In der Natur, wie auch im menschlichen Zusammenleben ist Kooperation eine prekäre Angelegenheit. Ihre Erfolge sind spektakulär, aber sie kann auch versagen und das kann tragische Konsequenzen haben für die betroffenen Zellen, Organismen oder menschlichen Gesellschaften. 

Die Evolution aller menschlichen Kultur, von Sprache zu Sozialordnungen und technisch-organisatorischen Errungenschaften läuft nicht nur wesentlich schneller ab als die biologische Evolution, ihre Geschwindigkeit nimmt auch ständig zu. Dies liegt daran, dass stets mehr Steuerungsmöglichkeiten für Kooperation entwickelt wurden. Das aus historischer Sicht wichtigste Beispiel hierfür ist Krieg, der zu Unterwerfung und Domination führt. Dieser ermöglichte es, Menschen zu Zusammenarbeit zu zwingen (nicht nur Sklaven) und gab damit mächtigen Anführern die Möglichkeit, ihre persönlichen Vorstellungen für die Weiterentwicklung der Zivilisation zu verwirklichen. Daraus entwickelten sich zahlreiche weitere Abhängigkeitsverhältnisse und Zwänge, die dazu verwendet werden konnten, um die Zivilisation in immer schnellerem Tempo voranzutreiben. Dieser atemberaubend schnelle und heute bereits global verlaufende Entwicklungsprozess insgesamt verläuft immer noch unreguliert und es sind ihm in Hinblick auf seine Einwirkungen auf die Umwelt keine Grenzen gesetzt. Dies bedroht die Ökosysteme, in die das Leben der Menschen und das Leben insgesamt eingebettet ist. Ökosysteme können als komplexe Kooperationssysteme verstanden werden, welche nur bis zu einem bestimmten Grad gestört werden dürfen, bevor das Zusammenwirken dort zusammenbricht.

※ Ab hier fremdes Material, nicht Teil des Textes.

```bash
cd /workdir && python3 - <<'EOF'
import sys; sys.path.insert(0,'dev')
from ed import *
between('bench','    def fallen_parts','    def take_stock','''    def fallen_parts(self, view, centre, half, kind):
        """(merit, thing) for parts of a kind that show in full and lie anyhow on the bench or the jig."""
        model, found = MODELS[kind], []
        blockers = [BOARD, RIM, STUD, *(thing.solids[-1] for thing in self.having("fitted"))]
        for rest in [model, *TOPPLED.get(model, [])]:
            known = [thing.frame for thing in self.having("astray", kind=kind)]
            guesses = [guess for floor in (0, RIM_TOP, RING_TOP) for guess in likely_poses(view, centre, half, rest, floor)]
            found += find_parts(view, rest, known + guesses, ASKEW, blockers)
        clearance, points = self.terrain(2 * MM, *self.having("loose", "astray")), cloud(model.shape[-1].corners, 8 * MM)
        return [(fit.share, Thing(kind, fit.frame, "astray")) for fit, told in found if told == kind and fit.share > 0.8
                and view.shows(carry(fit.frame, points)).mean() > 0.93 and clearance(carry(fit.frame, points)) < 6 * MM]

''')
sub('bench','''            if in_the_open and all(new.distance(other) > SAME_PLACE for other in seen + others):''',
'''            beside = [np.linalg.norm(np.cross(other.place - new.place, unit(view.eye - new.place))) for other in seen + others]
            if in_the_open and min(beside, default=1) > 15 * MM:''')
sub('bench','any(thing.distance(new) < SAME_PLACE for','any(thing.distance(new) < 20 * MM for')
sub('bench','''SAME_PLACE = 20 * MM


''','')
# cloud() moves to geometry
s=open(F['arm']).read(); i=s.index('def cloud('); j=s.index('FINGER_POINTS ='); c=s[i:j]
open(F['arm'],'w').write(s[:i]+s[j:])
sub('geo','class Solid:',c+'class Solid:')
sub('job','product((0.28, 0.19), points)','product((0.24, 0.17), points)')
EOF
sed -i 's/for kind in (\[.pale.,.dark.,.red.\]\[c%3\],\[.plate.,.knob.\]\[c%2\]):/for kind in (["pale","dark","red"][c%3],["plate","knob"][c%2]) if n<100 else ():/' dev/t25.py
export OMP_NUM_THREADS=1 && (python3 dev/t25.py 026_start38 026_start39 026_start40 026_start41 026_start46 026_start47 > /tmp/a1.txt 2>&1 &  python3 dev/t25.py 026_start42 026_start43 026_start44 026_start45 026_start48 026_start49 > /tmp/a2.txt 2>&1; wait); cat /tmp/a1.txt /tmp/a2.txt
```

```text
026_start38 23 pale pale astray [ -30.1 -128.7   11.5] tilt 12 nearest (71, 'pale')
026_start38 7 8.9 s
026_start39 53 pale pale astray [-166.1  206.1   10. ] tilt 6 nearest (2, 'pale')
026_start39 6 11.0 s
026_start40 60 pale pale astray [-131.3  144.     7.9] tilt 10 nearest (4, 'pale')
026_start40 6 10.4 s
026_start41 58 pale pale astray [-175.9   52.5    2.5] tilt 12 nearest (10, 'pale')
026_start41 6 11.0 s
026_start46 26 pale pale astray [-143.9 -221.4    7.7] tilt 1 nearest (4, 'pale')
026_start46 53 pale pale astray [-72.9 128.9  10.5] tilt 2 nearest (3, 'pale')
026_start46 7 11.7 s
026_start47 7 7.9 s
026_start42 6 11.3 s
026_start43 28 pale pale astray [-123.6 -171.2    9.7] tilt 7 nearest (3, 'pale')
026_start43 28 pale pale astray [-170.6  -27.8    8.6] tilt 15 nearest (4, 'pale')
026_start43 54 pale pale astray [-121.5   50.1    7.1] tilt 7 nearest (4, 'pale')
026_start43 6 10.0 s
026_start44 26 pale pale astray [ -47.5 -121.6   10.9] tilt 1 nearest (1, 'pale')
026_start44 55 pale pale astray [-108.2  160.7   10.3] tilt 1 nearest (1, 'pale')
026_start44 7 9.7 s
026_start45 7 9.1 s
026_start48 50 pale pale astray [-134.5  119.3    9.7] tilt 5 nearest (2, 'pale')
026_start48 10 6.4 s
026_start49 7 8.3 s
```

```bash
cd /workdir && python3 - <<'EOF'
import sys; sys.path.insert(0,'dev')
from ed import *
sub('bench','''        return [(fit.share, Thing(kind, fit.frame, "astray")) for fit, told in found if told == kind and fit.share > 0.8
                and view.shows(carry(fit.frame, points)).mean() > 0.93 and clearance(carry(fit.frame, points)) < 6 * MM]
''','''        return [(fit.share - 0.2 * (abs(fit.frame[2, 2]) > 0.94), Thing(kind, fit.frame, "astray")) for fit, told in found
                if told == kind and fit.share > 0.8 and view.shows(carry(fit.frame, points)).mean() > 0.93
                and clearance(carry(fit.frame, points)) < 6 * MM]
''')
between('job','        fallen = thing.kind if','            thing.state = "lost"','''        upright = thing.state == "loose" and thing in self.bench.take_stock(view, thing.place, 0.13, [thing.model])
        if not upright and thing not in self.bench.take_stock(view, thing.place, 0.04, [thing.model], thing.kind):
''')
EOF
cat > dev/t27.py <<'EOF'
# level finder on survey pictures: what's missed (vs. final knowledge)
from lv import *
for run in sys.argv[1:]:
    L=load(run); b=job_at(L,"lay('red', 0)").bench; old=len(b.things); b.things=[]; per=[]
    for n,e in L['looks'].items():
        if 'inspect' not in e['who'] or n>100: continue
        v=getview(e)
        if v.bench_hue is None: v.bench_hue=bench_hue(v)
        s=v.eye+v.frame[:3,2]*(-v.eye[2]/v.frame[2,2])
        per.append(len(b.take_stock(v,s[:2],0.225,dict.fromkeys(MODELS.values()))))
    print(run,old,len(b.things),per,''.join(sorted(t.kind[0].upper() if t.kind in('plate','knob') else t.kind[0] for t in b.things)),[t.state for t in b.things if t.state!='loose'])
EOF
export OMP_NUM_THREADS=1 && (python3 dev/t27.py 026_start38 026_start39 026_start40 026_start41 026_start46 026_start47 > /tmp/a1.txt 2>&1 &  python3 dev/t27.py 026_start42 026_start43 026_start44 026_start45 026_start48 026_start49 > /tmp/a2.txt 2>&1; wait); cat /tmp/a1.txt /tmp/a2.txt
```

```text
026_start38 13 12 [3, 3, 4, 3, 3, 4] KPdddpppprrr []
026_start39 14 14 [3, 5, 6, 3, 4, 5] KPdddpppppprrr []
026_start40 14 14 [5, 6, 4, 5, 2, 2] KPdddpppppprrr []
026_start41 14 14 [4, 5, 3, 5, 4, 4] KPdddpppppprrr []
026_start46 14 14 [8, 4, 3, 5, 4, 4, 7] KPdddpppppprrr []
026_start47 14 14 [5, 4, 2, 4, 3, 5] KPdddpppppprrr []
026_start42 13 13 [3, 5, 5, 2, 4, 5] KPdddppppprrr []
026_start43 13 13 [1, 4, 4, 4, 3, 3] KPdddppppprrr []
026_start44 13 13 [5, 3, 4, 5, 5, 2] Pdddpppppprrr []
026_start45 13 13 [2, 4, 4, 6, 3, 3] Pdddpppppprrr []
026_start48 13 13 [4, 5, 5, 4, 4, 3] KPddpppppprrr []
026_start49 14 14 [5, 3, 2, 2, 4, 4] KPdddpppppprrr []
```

Ein solches Zusammenbrechen des Zusammenwirkens innerhalb eines Ökosystems und der Wegfall seiner Funktionen könnte wiederum verheerende Folgen für die Gesamtheit der Ökosysteme innerhalb der Biosphäre unseres Planeten haben und im schlimmsten Fall unsere schiere Existenz bedrohen. 

Um dieser Entwicklung gegenzusteuern ist es notwendig, nicht nur untereinander besser zu kooperieren (allein schon, um keine zerstörerischen Kriege mehr führen zu müssen), sondern auch mit der Natur und ihren lebenserhaltenden Ökosystemen (den anderen Kooperationssystemen) zu kooperieren. Die Erforschung des Wesens der Kooperation und deren Rolle in Entstehung und Aufrechterhaltung alles Lebens ist buchstäblich mit unserer Existenz verbunden. Denn nur wenn wir das umfassende Wirken von Kooperation auf allen Ebenen ausreichend gut verstehen, können wir hoffen, mit der Natur arbeiten zu können (und nicht gegen sie), unsere Zivilisation anzupassen und Überleben für zukünftige Generationen zu ermöglichen.